I don't buy individual stocks. That is called speculation. In any event, how can one value a company, when nobody knows what its assets are worth, because the market for so many of them is so illiquid?  The real estate market has farther down to go by the way.

Just buy an index fund and be happy, and don't be more than 50% in equities. KISS.

How do you build a portfolio without individual stocks? And how is buying an index fund any less 'speculative' than buying a portfolio of individual stocks? They are, at the end, the same thing.

One is diversified, and one isn't. The Total Stock Market Fund has 5,000 stocks in it, basically the American market. You can buy another fund, that basically owns the rest of the globe. One doesn't get a richer expected return for risk that can be diversified away, with some possible caveats. If you take risk without being paid for it in the form of higher expected returns, that is speculation, not investment.

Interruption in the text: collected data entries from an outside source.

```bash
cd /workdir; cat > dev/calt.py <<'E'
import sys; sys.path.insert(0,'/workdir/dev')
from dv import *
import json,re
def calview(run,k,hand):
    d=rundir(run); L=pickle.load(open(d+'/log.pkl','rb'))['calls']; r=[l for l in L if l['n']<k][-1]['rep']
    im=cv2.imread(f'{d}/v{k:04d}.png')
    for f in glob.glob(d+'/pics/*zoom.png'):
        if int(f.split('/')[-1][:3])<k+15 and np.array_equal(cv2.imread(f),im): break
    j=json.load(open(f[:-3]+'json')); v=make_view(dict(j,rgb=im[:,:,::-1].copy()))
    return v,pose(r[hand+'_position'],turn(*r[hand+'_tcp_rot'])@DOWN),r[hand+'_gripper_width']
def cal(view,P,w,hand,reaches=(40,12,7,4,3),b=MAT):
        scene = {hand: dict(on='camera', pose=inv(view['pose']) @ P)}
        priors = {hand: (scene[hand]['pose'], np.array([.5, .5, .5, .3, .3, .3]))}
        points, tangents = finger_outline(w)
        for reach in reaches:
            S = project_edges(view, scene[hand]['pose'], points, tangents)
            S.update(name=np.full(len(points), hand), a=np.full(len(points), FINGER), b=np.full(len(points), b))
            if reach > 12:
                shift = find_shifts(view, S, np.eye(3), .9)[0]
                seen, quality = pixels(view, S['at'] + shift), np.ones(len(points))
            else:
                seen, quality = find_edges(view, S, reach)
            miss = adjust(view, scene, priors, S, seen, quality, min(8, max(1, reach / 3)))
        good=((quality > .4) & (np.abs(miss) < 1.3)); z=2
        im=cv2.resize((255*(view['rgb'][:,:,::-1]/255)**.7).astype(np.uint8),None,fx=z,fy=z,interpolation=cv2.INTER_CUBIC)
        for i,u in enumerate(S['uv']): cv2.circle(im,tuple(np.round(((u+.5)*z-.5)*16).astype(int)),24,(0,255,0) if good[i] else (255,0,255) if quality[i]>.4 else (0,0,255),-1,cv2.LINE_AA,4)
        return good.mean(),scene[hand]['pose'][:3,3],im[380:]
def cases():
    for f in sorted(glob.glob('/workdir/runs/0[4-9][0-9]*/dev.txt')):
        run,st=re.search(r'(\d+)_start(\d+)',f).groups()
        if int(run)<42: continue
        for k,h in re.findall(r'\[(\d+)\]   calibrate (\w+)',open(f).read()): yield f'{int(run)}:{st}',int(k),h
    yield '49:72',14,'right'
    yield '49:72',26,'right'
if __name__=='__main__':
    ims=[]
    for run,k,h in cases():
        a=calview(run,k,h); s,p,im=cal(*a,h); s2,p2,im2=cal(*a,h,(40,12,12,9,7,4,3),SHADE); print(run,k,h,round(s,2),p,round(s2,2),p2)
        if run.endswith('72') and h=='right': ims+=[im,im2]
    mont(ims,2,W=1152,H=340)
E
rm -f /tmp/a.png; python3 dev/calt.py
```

But what if the expected returns are higher? The whole point of investing in a particular stock or portfolio rather than an index fund is that you can miss out on opportunities for getting a higher return. The index funds are weighed down by blue chips and other large companies that have slow earnings growth. If your time horizon is long enough and you're willing to take the risk, there is no point in taking such a conservative strategy. Besides, even if you do invest in an index fund for the sake of seeing its value grow and are not earning dividends or other interest from it, that is technically considered speculation as well. There is no guaranteed "promise of safety of principal" or satisfactory return.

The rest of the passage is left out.